Below are the steps to use Solver –
What if in the previous example where ABC bought a car had in his mind that he will not be paying more than $1,400 installment per month – to achieve this, either he will buy a car which is less costly or he will pay more down-payment or he will increase the term of the loan or he will look for a better deal on the interest rates.
Let’s evaluate the step-step procedure for loading Solver add-in:
- For the Excel versions 2010 and above, the solver is not directly available. To enable the option:
- Click on File-> Options.
- The Excel options dialog box will appear. Select the ‘Add-ins’ option. In the bottom, next to the manage bar select Excel Add-in and click on the ‘GO’ option.
- The Add-ins dialog box appears. Tick on the Solver Add-in check box. Click on Ok. This will enable the solver option on your Excel Ribbon toolbar.
- Enter the data in a sheet and go to ‘Data’ tab.

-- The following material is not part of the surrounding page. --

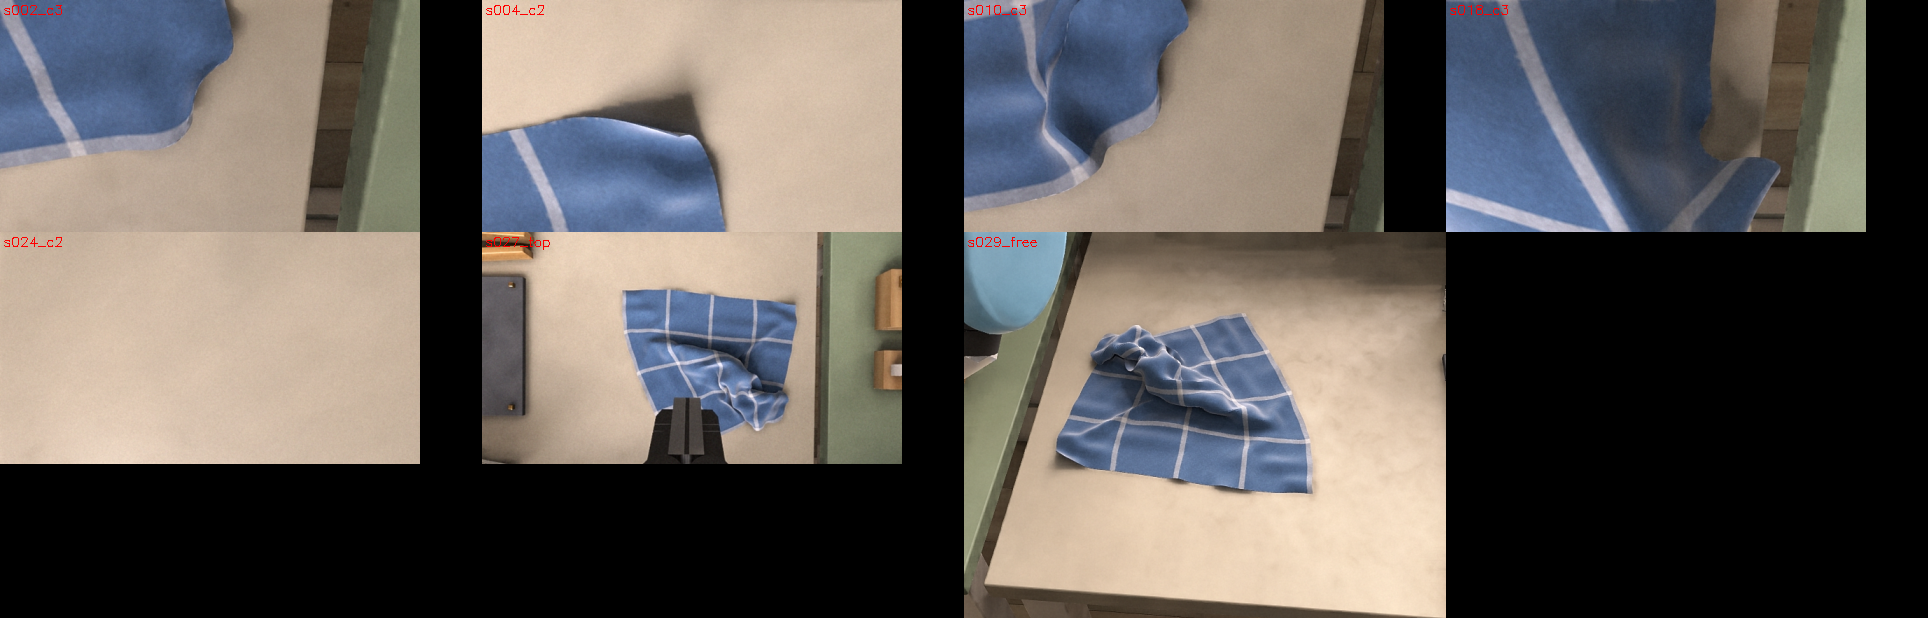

Click on ‘Solver’ in the ‘Analyze’ section.
- In ‘Set Objective’ click on the cell which you want to maximize, minimize or set to a particular value
- In ‘By Changing Variable Cells’, you will have to enter all the input cells which you want to be changed – for ex: for a factory which produces 3 different products, we can change the number of units produced for each product to maximize profit
- For ‘Subject to Constraints’, we can add constraints like overall production of the facility is less than a number 450 or each product production needs to be above a specified limit
- Click on ‘Solve’.
- Excel will give you the results but if it won’t be able to meet all the constraints, it will give you a prompt stating the same
On Row 18, Solver has changed the number of units for each product which were earlier 50 (each) on Row 4 to maximize the profit.